Maddie June just came to life as she talked about this boy. Her eyes twinkled like I’d never seen. She’d always been warm-hearted, but it was like something was missing from her life. She mothered so many people that it never occurred to me she still wanted a kid of her own. You see, she ran a boarding house in an era when boarding houses were remnants of western movies or what pre-dated hotels in the east ends of most towns and cities. But Maddie June wasn't someone to be dictated to by anyone’s conventions ‘cept her own. When her husband got crushed to death at the steel foundry in Bessemer, just outside of Birmingham, she used the one thing she had in this world, a rambling three-story house, and turned it into a place where strangers entered and left as family. That’s the only frame of reference Maddie June had—family. She was a beacon in the dark nights of many a soul, and I suspect that’s how Just Max found her.

I never knew Maddie June’s age. Sometimes it seemed like she just came into the world straight growed-up and settled into the slot prepared for her. Aside from a few wrinkles and a bit thinner hair than when we first met, she looked pretty near like she did that day I climbed up her front stairs praying for a new beginning. She was always forthcoming with me and everyone else for that matter. So when she started telling me her tale about Just Max, I had no reason to disbelieve, for I too had found this old house one drippy, cold January morning years ago. She took me in that day and raised me up until I could go it on my own. When I moved away, we kept in touch with yearly phone calls until this day when I finally got to visit her after all these years.

She got back to her story. “He was sandy-haired, skinny as a pole, with a face that was mostly eyes – big, wary-looking brown eyes, the color of blackstrap molasses. They looked too old for such a young'un. I 'spect he'd seen more than his share. The first meal I made 'em disappeared like he was a hoover it got vacuumed up so fast. He weren't given to talking like some kids his age who don't give a body a moment's peace. If he wasn't eatin', he just stared straight ahead like he was looking into something I couldn't see. Occasionally he'd sigh.
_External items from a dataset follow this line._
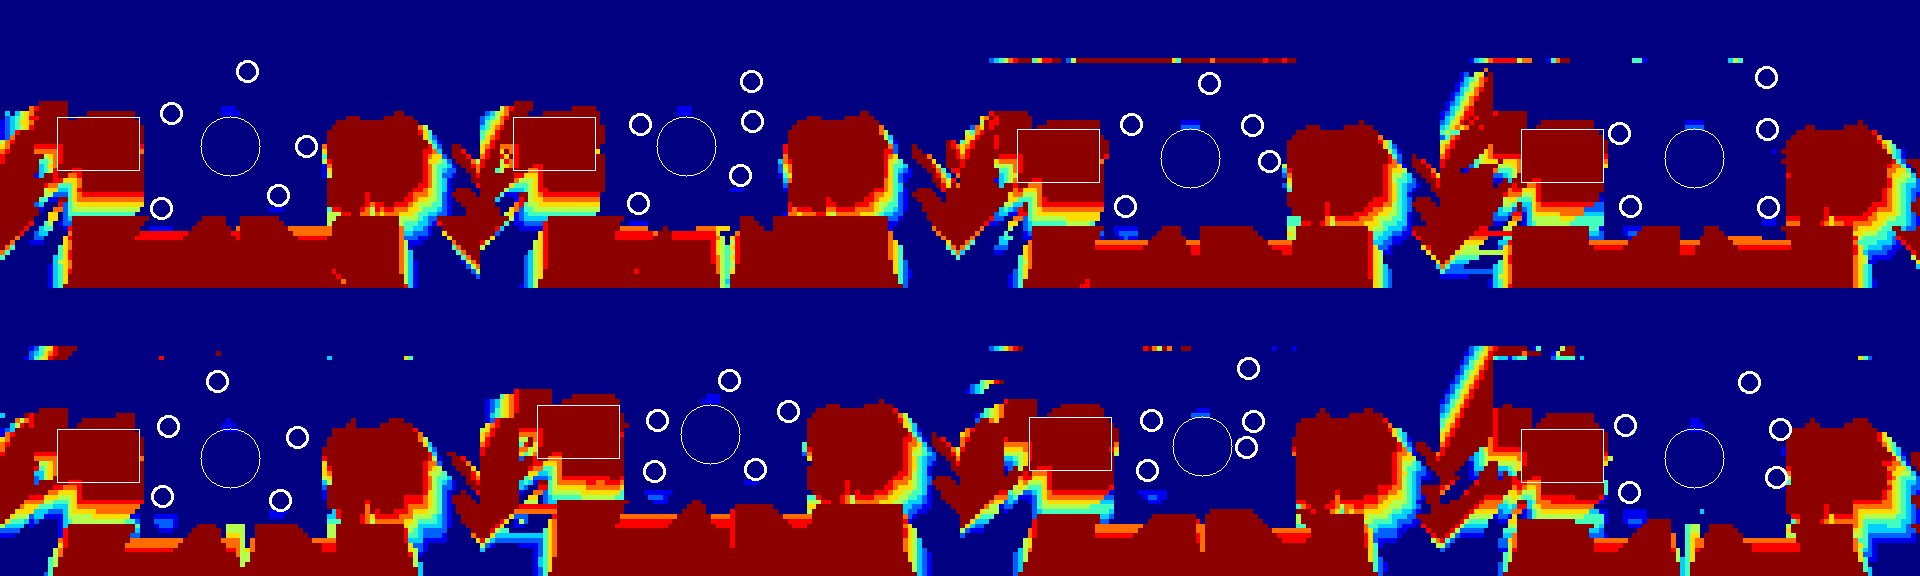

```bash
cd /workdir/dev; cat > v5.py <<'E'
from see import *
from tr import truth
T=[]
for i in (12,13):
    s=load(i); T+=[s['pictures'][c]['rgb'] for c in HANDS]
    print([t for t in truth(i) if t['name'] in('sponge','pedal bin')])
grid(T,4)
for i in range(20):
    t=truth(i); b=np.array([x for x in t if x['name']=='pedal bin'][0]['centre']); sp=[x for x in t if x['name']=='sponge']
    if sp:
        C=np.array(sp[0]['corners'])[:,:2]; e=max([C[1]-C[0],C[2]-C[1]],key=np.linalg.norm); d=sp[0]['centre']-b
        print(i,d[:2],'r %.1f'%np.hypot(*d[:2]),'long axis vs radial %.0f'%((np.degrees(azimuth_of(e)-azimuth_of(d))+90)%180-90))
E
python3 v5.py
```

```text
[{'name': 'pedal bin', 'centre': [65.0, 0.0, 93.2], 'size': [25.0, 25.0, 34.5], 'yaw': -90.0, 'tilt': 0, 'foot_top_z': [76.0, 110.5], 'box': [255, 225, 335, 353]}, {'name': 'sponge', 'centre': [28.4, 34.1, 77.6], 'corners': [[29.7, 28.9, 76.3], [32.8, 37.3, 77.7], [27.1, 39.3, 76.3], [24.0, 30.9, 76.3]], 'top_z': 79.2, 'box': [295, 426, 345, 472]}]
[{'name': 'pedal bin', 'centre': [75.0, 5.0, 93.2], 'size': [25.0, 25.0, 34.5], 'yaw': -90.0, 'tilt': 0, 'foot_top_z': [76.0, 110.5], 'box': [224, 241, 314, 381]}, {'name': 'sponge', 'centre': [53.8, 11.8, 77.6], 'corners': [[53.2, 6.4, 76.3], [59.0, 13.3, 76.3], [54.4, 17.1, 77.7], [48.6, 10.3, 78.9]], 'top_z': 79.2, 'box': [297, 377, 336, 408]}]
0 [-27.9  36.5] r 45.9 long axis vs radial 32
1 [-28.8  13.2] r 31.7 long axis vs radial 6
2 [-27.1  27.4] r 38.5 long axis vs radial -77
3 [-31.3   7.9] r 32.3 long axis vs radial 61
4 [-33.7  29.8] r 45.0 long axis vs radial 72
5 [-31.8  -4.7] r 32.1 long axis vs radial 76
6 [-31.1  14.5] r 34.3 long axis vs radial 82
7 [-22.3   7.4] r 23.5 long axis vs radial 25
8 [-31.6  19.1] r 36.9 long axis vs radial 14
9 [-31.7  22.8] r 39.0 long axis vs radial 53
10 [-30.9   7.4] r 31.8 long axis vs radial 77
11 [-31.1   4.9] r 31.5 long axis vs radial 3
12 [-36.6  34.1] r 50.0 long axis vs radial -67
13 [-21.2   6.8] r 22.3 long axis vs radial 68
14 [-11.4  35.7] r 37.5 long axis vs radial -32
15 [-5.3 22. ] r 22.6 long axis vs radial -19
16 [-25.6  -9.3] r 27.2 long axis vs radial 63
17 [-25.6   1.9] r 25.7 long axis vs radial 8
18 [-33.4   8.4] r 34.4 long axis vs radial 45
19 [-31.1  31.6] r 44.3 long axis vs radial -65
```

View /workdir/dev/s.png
“I have this little room off the backside of the kitchen here. That one there. She pointed to a renovation she'd made since I'd lived here. It was warm in there and caught the east light each morning making it easier to decide to give the day a chance. I could a used that after Joshua got killed, when deciding whether to git up or not was still an issue. Just Max looked like he too might need some help from Mother Sun to make that choice each day, so I stuck him in there, sorta like a hen tucking her chicks under her wings since I spend most my time in this here kitchen. You know.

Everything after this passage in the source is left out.